[PATCH] D12821: Allow for C's "writing off the end" idiom in __builtin_object_size

George Burgess IV via cfe-commits cfe-commits at lists.llvm.org
Mon Sep 14 11:49:29 PDT 2015


george.burgess.iv added inline comments.

================
Comment at: lib/AST/ExprConstant.cpp:4457-4460
@@ -4434,1 +4456,6 @@
 
+    // Because we set the Base to be the MemberExpr instead of E->getBase(), the
+    // Offset should be from the MemberExpr instead of the MemberExpr's base.
+    if (Result.InvalidBase)
+      Result.Offset = CharUnits::Zero();
+
----------------
rsmith wrote:
> I think you should bail out above, with the base set to the `MemberExpr` and with an empty designator, rather than applying a member designator on top of a base that already refers to the member (and then needing to undo the effect on the offset here).
With the new approach, this change isn't even necessary anymore :)

================
Comment at: lib/AST/ExprConstant.cpp:6402
@@ +6401,3 @@
+  // that behaves this way.
+  if (End.InvalidBase && (Type & 1) != 0 &&
+      End.Designator.MostDerivedIsArrayElement &&
----------------
rsmith wrote:
> This only seems necessary when `Type` is 1; for type 3, returning 1 would be conservatively correct as a lower bound on the known-accessible storage, and is better than giving up here and evaluating the object size as 0.
Good catch

================
Comment at: lib/AST/ExprConstant.cpp:6403-6404
@@ +6402,4 @@
+  if (End.InvalidBase && (Type & 1) != 0 &&
+      End.Designator.MostDerivedIsArrayElement &&
+      End.Designator.MostDerivedArraySize < 2) {
+    // EM_FoldDesignator requires that all invalid bases be MemberExprs
----------------
rsmith wrote:
> Ideally, we should walk the designator and make sure that at each step we picked the last subobject (last array element, last field, ...) -- that is, we want to know that we're really looking at a trailing flexible array member, and not just a size-1 array in the middle of some object.
> 
> You should also check that the designator refers to the most-derived object (that is, that `Entries.size() == MostDerivedPathLength`), because given:
> 
>   struct A { char buffer[10]; };
>   struct B : A {};
>   struct C { B b[1]; } *c;
>   int m = __builtin_object_size(c->b[0], 1);
>   int n = __builtin_object_size((A*)c->b[0], 1);
> 
> ... we should presumably compute `m == -1` but `n == 10`, because for `n` the `A` subobject of the `B` object is known to have size 10, even though we're looking at a base subobject of a size-1 trailing array.
> You should also check that the designator refers to the most-derived object (that is, that Entries.size() == MostDerivedPathLength), because given

That's a fun case!
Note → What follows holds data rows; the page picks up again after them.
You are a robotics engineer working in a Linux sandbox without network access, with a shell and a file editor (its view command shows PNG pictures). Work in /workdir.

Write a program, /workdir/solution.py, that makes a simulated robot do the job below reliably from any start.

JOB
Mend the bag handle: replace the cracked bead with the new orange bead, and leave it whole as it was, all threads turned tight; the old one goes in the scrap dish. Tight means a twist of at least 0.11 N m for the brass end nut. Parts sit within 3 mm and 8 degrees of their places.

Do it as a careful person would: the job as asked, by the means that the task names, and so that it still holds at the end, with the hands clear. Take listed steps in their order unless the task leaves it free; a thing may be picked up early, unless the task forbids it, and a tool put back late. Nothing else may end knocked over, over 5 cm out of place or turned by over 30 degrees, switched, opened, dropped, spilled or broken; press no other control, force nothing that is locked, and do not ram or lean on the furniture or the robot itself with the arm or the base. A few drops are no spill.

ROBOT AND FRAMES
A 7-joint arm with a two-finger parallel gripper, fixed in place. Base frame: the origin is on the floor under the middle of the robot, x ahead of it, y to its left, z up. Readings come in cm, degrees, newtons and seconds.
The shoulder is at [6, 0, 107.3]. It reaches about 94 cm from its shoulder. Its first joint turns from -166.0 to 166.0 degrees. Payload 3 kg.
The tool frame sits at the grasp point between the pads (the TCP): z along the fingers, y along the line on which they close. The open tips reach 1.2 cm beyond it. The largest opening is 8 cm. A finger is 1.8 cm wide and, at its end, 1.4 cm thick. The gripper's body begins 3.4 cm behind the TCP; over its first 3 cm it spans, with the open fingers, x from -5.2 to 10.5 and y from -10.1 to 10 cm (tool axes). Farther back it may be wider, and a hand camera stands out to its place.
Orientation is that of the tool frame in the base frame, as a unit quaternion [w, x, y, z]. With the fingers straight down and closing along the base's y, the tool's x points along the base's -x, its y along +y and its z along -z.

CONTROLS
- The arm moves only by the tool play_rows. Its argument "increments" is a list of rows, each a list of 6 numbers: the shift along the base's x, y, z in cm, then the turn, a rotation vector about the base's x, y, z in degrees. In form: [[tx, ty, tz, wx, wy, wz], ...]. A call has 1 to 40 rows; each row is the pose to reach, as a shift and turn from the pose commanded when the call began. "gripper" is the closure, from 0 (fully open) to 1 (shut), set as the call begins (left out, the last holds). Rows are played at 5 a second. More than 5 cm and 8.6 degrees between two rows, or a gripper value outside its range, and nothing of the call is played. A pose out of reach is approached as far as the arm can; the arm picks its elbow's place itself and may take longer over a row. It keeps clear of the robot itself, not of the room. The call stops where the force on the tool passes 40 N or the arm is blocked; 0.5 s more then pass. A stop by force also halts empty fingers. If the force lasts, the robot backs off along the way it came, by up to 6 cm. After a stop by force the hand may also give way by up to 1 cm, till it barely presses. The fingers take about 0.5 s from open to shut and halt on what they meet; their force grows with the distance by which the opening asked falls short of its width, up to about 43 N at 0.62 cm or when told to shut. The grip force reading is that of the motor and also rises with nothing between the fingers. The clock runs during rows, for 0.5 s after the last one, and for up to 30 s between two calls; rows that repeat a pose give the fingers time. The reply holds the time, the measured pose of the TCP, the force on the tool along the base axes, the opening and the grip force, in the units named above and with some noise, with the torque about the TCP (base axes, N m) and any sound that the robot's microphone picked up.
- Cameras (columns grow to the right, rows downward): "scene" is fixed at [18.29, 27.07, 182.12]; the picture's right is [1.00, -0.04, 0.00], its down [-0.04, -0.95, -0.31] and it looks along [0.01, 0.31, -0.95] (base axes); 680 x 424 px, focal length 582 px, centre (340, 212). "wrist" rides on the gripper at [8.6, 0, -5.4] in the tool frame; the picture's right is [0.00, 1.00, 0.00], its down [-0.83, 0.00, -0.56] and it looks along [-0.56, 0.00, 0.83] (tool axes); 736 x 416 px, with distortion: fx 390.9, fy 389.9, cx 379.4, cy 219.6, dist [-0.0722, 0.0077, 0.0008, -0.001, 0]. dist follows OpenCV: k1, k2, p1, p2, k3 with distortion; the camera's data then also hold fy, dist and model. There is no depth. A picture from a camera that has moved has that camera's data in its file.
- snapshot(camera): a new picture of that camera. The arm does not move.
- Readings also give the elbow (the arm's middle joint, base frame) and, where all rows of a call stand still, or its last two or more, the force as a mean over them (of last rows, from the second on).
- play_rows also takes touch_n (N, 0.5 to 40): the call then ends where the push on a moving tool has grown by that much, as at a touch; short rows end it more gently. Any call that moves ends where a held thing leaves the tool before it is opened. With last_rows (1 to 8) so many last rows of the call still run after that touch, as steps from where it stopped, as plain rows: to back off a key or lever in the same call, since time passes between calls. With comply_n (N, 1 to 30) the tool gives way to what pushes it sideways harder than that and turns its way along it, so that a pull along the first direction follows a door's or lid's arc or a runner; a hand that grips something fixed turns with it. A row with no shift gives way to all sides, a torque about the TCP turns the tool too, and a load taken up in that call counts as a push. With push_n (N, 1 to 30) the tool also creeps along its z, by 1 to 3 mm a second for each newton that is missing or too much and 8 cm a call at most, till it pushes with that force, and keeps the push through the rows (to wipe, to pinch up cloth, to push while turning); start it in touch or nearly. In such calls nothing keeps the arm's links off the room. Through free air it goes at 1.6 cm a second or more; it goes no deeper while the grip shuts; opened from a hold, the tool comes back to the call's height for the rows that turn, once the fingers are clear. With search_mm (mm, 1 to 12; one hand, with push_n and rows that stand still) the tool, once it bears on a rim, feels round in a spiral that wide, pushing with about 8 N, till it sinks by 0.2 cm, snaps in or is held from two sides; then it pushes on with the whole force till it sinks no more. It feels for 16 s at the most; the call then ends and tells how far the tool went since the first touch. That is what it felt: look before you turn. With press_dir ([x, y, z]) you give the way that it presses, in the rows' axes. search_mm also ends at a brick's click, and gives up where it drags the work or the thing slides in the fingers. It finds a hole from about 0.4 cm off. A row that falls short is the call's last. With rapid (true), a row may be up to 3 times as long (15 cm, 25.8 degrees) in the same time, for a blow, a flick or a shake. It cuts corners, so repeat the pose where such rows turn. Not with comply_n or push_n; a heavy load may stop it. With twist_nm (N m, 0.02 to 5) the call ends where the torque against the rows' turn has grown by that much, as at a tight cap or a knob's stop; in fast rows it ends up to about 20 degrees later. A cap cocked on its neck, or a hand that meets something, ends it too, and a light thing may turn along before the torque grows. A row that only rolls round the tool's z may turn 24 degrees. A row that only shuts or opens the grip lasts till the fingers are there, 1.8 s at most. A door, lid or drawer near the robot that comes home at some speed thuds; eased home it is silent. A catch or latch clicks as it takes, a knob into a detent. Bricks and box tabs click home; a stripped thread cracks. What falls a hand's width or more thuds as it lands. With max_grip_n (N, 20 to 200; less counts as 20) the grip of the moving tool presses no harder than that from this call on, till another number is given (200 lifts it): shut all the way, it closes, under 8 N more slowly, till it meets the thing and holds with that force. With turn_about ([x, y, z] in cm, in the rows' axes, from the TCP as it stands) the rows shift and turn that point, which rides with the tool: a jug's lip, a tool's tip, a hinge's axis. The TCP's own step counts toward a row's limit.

Thanks for catching that.

> Ideally, we should walk the designator and make sure that at each step we picked the last subobject (last array element, last field, ...) -- that is, we want to know that we're really looking at a trailing flexible array member, and not just a size-1 array in the middle of some object

That's the goal of the AtEndOfObject check below. :) I guess it would fail with things like `union { char c[1]; int a; };` though. Added.